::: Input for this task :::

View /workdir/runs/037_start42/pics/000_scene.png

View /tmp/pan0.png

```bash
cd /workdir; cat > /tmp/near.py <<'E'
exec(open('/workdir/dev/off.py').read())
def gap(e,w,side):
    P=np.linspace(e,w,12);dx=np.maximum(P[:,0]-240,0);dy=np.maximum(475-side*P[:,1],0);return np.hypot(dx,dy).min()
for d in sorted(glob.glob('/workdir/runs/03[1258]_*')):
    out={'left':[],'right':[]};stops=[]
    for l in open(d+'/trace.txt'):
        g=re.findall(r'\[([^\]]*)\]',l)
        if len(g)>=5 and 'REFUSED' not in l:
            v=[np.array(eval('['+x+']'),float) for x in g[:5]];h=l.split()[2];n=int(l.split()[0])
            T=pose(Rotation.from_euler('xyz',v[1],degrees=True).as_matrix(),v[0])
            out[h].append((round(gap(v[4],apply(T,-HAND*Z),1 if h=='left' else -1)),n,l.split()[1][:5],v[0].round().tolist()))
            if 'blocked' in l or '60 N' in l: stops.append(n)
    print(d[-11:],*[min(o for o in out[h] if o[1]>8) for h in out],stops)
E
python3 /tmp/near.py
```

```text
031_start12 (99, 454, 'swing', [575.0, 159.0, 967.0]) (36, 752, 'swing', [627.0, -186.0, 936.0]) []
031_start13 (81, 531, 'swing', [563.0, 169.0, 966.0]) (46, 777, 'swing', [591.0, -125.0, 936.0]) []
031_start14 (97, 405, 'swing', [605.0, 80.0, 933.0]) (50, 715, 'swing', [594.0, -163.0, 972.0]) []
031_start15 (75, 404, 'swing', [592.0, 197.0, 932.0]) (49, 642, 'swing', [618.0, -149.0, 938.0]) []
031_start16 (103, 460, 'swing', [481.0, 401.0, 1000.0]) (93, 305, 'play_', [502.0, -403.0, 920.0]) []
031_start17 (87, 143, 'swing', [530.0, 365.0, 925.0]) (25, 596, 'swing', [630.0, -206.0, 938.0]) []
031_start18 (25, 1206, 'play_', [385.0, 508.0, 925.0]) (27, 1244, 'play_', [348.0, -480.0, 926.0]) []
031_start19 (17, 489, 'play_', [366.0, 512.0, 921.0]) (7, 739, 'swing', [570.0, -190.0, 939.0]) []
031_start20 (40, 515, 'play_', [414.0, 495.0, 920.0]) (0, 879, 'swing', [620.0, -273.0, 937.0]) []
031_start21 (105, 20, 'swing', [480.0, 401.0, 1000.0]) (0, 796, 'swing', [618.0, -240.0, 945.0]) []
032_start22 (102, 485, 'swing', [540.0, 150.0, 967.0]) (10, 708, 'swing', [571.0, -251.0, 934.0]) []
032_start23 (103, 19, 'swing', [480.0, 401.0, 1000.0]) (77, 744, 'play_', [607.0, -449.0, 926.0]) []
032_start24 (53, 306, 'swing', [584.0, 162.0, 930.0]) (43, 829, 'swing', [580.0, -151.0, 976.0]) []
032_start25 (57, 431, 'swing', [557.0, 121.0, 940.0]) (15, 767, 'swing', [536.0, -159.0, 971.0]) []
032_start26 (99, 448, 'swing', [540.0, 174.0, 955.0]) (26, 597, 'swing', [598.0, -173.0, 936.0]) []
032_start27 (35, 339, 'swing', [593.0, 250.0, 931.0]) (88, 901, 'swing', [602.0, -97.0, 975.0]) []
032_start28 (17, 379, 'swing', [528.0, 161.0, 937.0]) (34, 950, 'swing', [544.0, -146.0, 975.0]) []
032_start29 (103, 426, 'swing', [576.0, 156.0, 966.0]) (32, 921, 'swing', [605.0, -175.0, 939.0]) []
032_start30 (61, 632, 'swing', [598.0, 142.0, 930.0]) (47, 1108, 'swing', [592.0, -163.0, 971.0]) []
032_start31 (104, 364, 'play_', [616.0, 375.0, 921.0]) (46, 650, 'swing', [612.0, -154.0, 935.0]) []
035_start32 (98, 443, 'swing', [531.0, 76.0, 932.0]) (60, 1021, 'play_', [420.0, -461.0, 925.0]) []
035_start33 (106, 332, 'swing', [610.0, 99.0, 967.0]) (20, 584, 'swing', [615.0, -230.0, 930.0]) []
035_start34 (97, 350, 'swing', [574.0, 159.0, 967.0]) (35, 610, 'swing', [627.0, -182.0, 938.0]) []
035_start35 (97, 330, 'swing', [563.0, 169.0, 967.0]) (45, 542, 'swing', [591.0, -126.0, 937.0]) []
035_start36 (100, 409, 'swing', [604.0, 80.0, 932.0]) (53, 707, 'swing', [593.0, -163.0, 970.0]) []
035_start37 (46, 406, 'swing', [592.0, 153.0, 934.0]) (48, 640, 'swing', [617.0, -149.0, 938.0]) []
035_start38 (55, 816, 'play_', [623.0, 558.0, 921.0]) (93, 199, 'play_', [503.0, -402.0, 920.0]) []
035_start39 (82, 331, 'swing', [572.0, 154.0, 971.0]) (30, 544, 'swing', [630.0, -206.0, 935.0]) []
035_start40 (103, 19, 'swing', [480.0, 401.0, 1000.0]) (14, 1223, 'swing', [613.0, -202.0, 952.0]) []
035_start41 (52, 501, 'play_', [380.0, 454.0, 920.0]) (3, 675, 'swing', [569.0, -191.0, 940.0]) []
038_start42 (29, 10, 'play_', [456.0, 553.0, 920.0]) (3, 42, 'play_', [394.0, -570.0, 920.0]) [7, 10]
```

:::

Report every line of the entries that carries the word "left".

    out={'left':[],'right':[]};stops=[]
            out[h].append((round(gap(v[4],apply(T,-HAND*Z),1 if h=='left' else -1)),n,l.split()[1][:5],v[0].round().tolist()))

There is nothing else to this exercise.